The fraud literature works. Almost nobody runs it.
bearsignal.ai — /methodology
Ask a quant about alpha factors and you’ll get a story about decay: published anomalies stop working once the paper is out, arbitraged away by everyone who read it. It’s a good story, and for return-predictive signals it’s largely true.
Forensic signals are different, and the difference is structural. A momentum factor stops working when traders crowd it. A digit-distribution anomaly doesn’t stop appearing in cooked books just because accountants read Benford. Return anomalies decay because trading on them moves prices. Forensic anomalies persist because the behavior that creates them — the mechanics of making fake numbers look real — doesn’t change when detection methods are published. Fraud has invariants. Invented numbers must still articulate: the balance sheet must balance, accruals must reconcile to cash eventually, growth must come from somewhere. Manipulation strains those joints in mathematically recurring ways.
What five decades actually produced
The literature is deeper than outsiders assume.
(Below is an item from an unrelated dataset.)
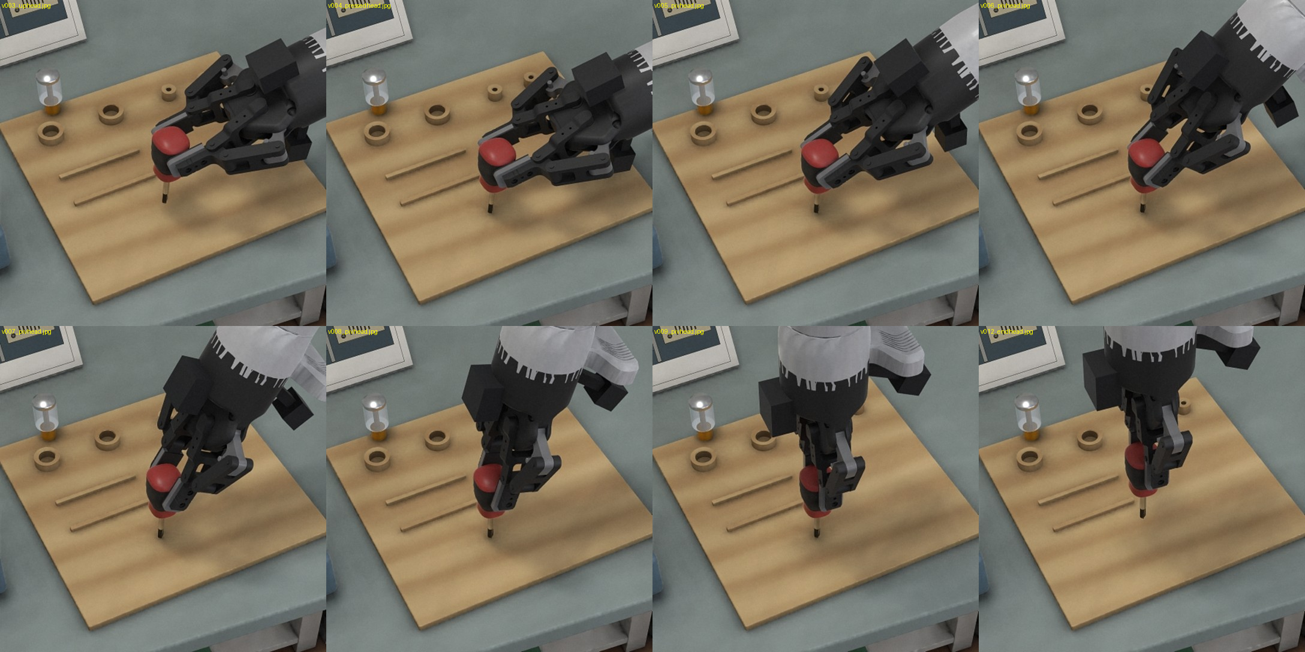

A few landmarks we build on, and what each one measures:
Digit-level forensics. Benford’s Law describes the expected distribution of leading digits in naturally occurring financial data. Humans inventing numbers produce detectably different distributions — a result replicated across decades, jurisdictions, and accounting regimes.
Accrual decomposition. The Jones model and its modified successors separate accruals into what business conditions explain and what they don’t. Discretionary accruals — the unexplained residue — are where earnings management lives. Later work on accrual quality asks a harsher question: how well do your accruals map to cash flows you eventually report?
Composite misstatement scores. Beneish’s M-Score and Dechow’s F-Score aggregate financial-statement features into probabilities of manipulation, trained on enforcement cases — the rare luxury of labeled fraud data.
Distress structure. Altman, Ohlson, Zmijewski, structural distance-to-default in the Merton tradition: not fraud models, but essential context. Distress is fraud’s weather system — pressure on management is where misreporting incentives concentrate, and a fraud signal means something different in a healthy company than in a drowning one.
So why doesn’t everyone run this?
Because the gap was never knowledge. It’s three other things.
Engineering. These models assume clean, point-in-time, cross-period-consistent fundamentals at full-market scale — which, as we’ve written elsewhere, is most of the work.
Calibration. A paper reports that a score discriminated fraud from non-fraud in a sample ending years ago. Running it today, on your universe, demands knowing base rates, sector structure, and what a given score is worth as evidence now — against outcomes, continuously, or the numbers are decoration.
Institutional incentive. Academia validates and moves on. Funds that build this keep it private by definition. The sell side is structurally uninterested in finding fraud. The literature sits in journals, correct and unread by machines.
That gap — between what’s published and what’s operational — is the company.